Джозеф Хеллер (1923 – 1999), американский писатель, известный своей гуманистической и иронической позицией, увидел этот момент в истории приобретений и экспозиций Метрополитен-музея как личный триумф и реванш Рембрандта (отнюдь не чисто духовный), а также как личный триумф Аристотеля-персонажа картины. На закате этой «триумфальной эры» рембрандтовского полотна, в эпоху очередных общественных и финансовых ажиотажей вокруг картин уже других авторов, Хеллер опубликовал роман «Picture This» (1988, в переводе Сергея Ильина – «Вообрази себе картину» ) – произведение, которое многие поклонники писателя назвали достойным значения и оригинальности его культовой «Уловки – 22».

Появление книги Хеллера, которую (с определенной долей условности) можно назвать творческой, художественной интерпретацией картины Рембрандта, стало последним ярким моментом всего апофеоза «Аристотеля» в истории культуры. Картина перестала являться событием и навечно воцарилась в одном из известнейших музеев мира. Вокруг нее уже нет тех эмоций, того общего беспокойства, которое можно было видеть в шестидесятые годы. Поток научных работ по истории создания картины и по истории ее путешествий по коллекциям спал, а интерпретаторский энтузиазм искусствоведов и вовсе исчез.

Все, написанное об «Аристотеле» после Хеллера, - не важно, какие цели ставит перед собой и какую форму принимает текст, - род послесловия.




+ + +

В 1653 году преследуемый финансовыми трудностями и переставший быть модным художником Рембрандт работал над картиной, призванной хотя бы немного поправить его положение. Заказчик, сицилийский коллекционер дон Антонио Руффо, узнал о Рембрандте благодаря его всеевропейской славе как офортиста и ожидал увидеть какое-либо живописное произведение, подходящее, как предполагают, для того отдела галереи, где были собраны изображения великих людей античности или вообще древности. Руффо при этом не задавал Рембрандту никакого сюжета картины и никакой программы. Только через несколько лет после получения заказанной работы коллекционер и его приближенные узнали, что на полотне Рембрандта они видят ни кого иного, как Аристотеля.

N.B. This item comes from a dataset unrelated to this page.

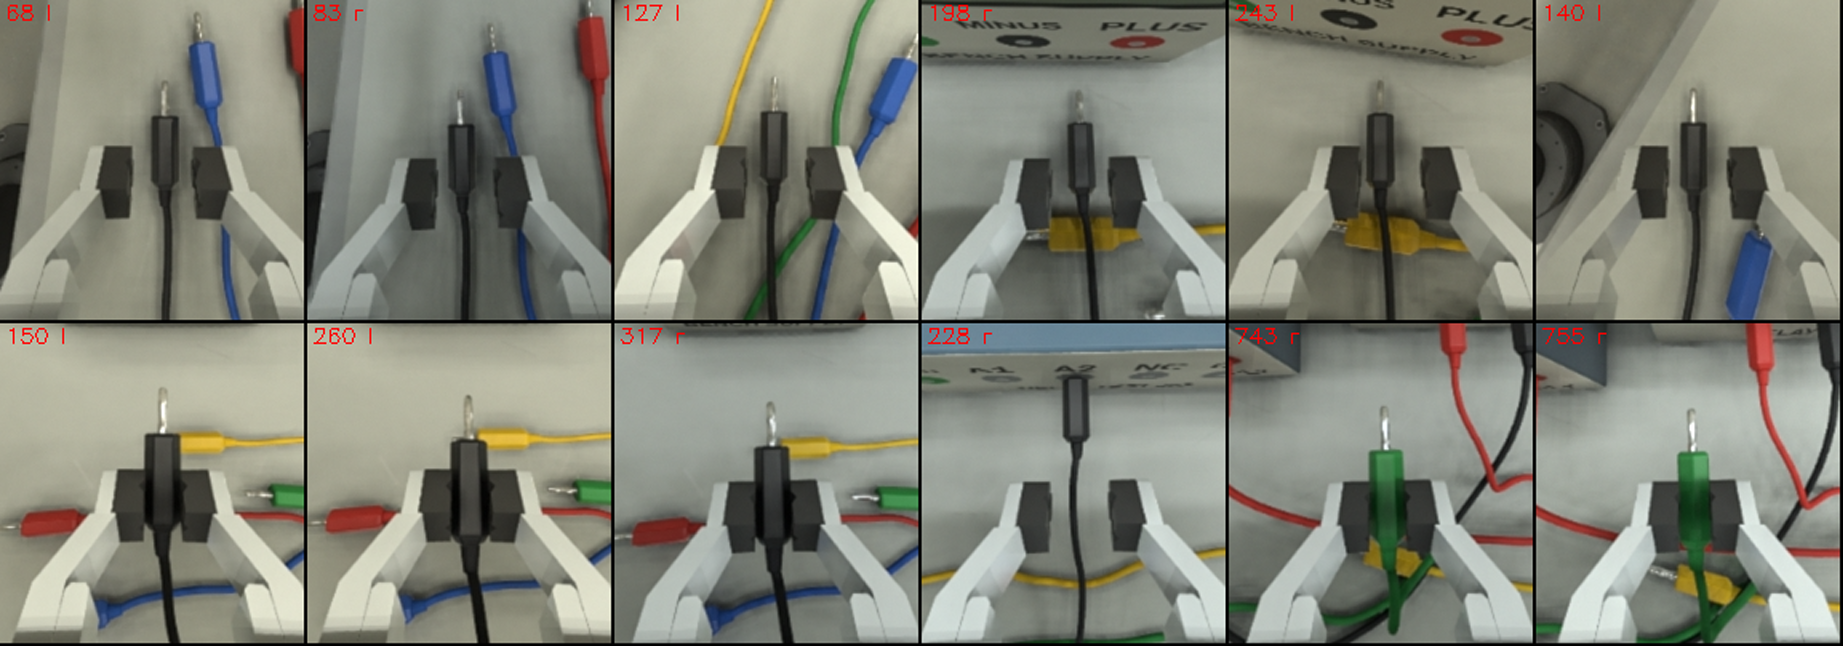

Этот Аристотель, - пышно и странно одетый человек среднего возраста, - изображен почти в полный рост. Он стоит в полутемном кабинете-библиотеке, перед ним на столе – эллинистический бюст, считающийся и в наше время бюстом Гомера, хотя, в отличие от века Рембрандта, для нас это название – совершенная условность. Повторение такого бюста входило в собрание художника, там же был и подобный, также предполагаемый, портрет Аристотеля. Последний, тем не менее, никак не был использован в работе над картиной. Облик человека, называемого Аристотелем, это облик одного из натурщиков Рембрандта, которого можно видеть, например, на эрмитажном портрете 1661 года.

Итак, человек на картине вступает, как кажется сначала, в некий прямой диалог с мраморным Гомером. Он положил правую руку на бюст, левая же касается большой золотой цепи, с которой свисает медальон с профилем античного воина или, возможно, Афины в высоком шлеме. Человек задумался: его голова склонена, а взгляд, против ожидания, застыл где-то на пол-пути к Гомеру – если здесь вообще можно говорить о том, что у этого взгляда была какая-то цель и что человек собирался посмотреть или отвернуться от стоящего рядом бюста.

Ряд современных названий картины определяет состояние персонажа как «размышление» или «контемплацию». Все интерпретации этого произведения, начиная с первых гаданий над полотном в мессинском дворце Руффо, пытались назвать предмет и, далее, восстановить ход этого необычайно глубокого и непрекращающегося раздумья, которое столь явно, в свою очередь, составляет предмет изображения.

Прежде чем обратиться к основным путям научного комментирования содержания этого произведения, которое послужит своего рода вступлением и фоном для анализа взаимоотношений книги Хеллера и рембрандтовского «Аристотеля», опишем путь картины к аукциону 1961 года. Особенно интересна для нас история ее названий, которая если не подтверждает прямо, то особым образом согласуется с той зыбкостью, неуловимостью содержания или смысла, присущей этому конкретному памятнику.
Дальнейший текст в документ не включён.